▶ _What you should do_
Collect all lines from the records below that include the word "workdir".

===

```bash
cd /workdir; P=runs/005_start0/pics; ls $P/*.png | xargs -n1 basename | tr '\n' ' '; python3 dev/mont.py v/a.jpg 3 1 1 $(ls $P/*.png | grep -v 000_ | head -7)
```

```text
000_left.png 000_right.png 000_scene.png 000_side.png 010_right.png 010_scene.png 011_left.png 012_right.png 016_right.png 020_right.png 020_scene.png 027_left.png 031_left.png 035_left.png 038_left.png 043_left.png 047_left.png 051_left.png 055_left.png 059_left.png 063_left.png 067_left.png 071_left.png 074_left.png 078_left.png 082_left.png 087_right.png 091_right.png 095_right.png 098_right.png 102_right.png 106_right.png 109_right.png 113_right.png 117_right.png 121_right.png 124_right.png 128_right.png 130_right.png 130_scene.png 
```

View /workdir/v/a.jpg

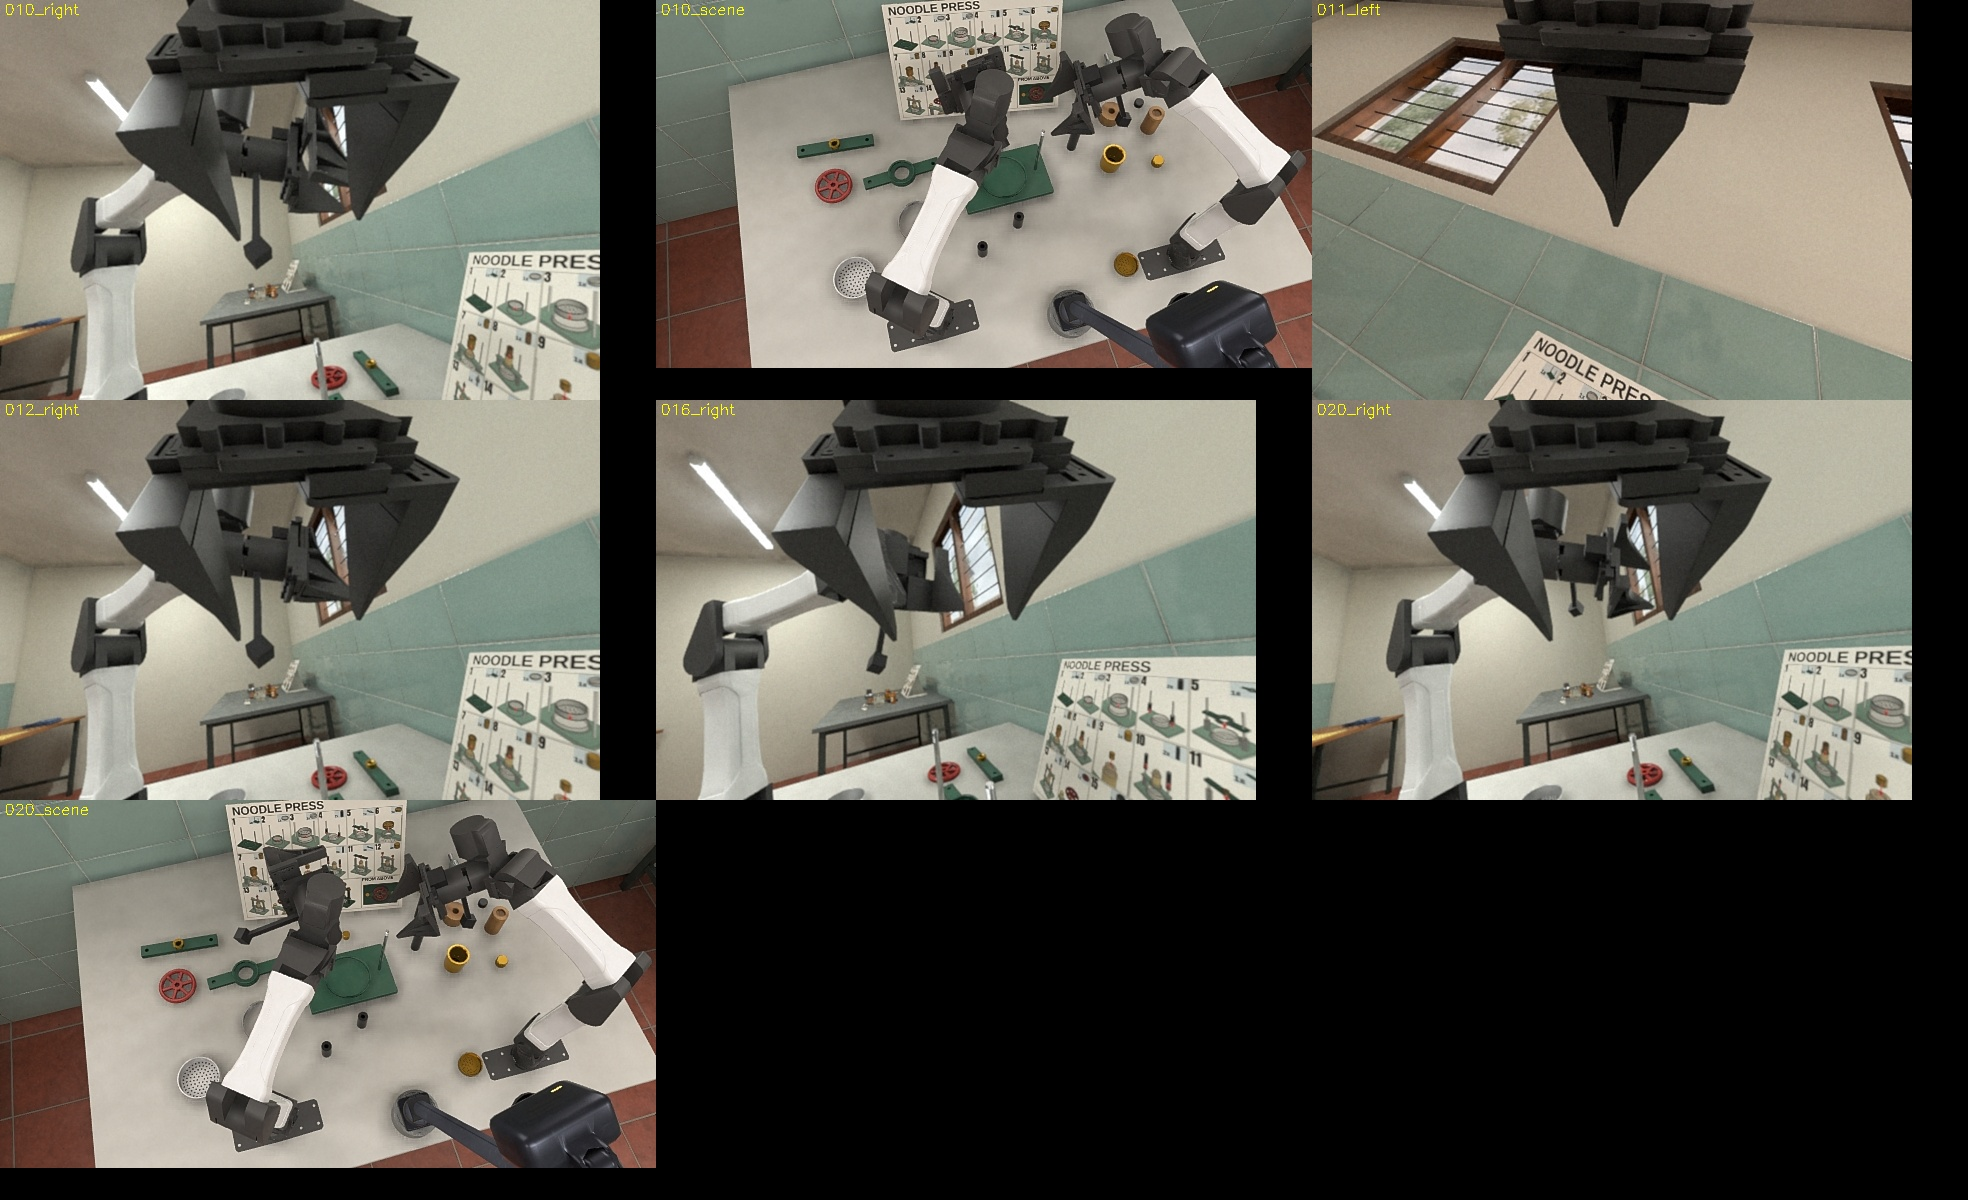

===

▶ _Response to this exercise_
cd /workdir; P=runs/005_start0/pics; ls $P/*.png | xargs -n1 basename | tr '\n' ' '; python3 dev/mont.py v/a.jpg 3 1 1 $(ls $P/*.png | grep -v 000_ | head -7)
View /workdir/v/a.jpg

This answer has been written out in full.